EXECUTIVE SUMMARY: In its obligatory war against Palestinian terror – a criminal process encouraged and sustained by Iran – Israel is acting within the bounds of pertinent international law. Though this assessment is difficult to acknowledge by many who can see only the tangible effects of Israeli military counterterrorism, it is offered here from the informed standpoint of authoritative legal standards. Palestinian civilian casualties of Operation Swords of Iron are the predictable and indeed intended result of Hamas’s perfidy. It is beyond legal question that the original Hamas terror acts of October 7, 2023, which included murder, rape, and hostage-taking, represent egregious, Nuremberg-level violations of humanitarian international law.

Among the subjective charges leveled against Israel in its current Gaza War operations is “disproportionality.” But what exactly does this mean? What are the identifiable legal requirements of “proportionality” specified under humanitarian international law?
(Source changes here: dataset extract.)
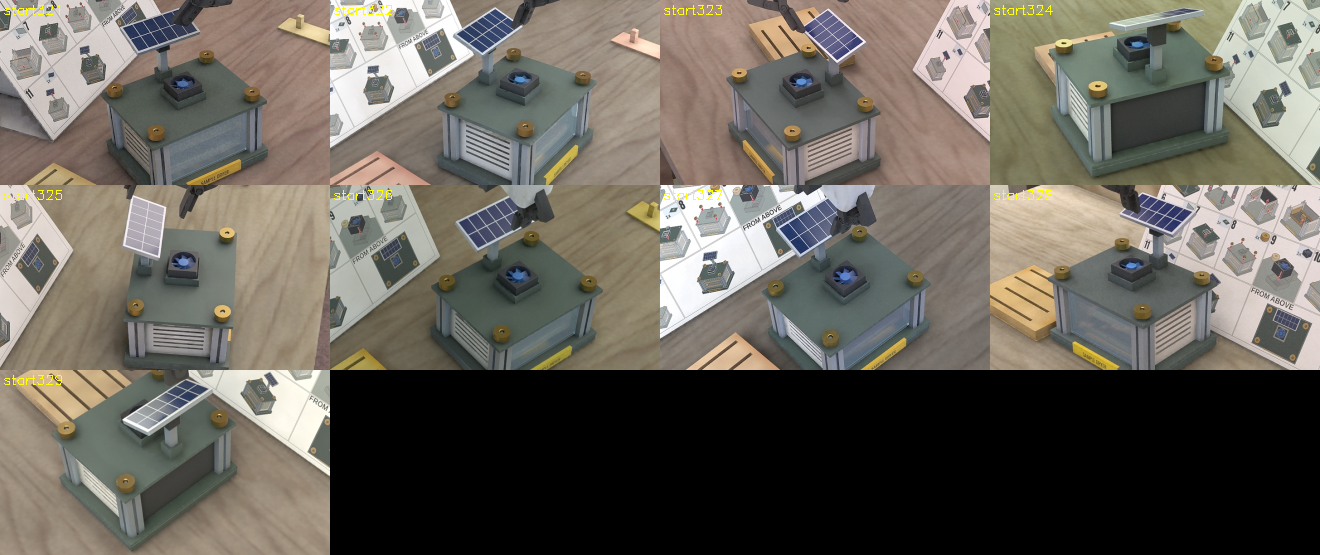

The obligations of proportional combat are contained in rules governing the resort to armed conflict (“justice of war”) and in rules governing the conduct of hostilities (“justice in war”).  In the former, in part, proportionality concerns “existential” rights of national self-defense.  In the latter, proportionality relates to the particular manner in which an act of belligerency is carried out. Proportionality is largely derived from the more basic legal principle that belligerent rights have specific constraints. For example, Hague Convention No. IV (1907), Annex to the Convention, Section II (Hostilities), Art. 22, stipulates: “The right of belligerents to adopt means of injuring the enemy is not unlimited.”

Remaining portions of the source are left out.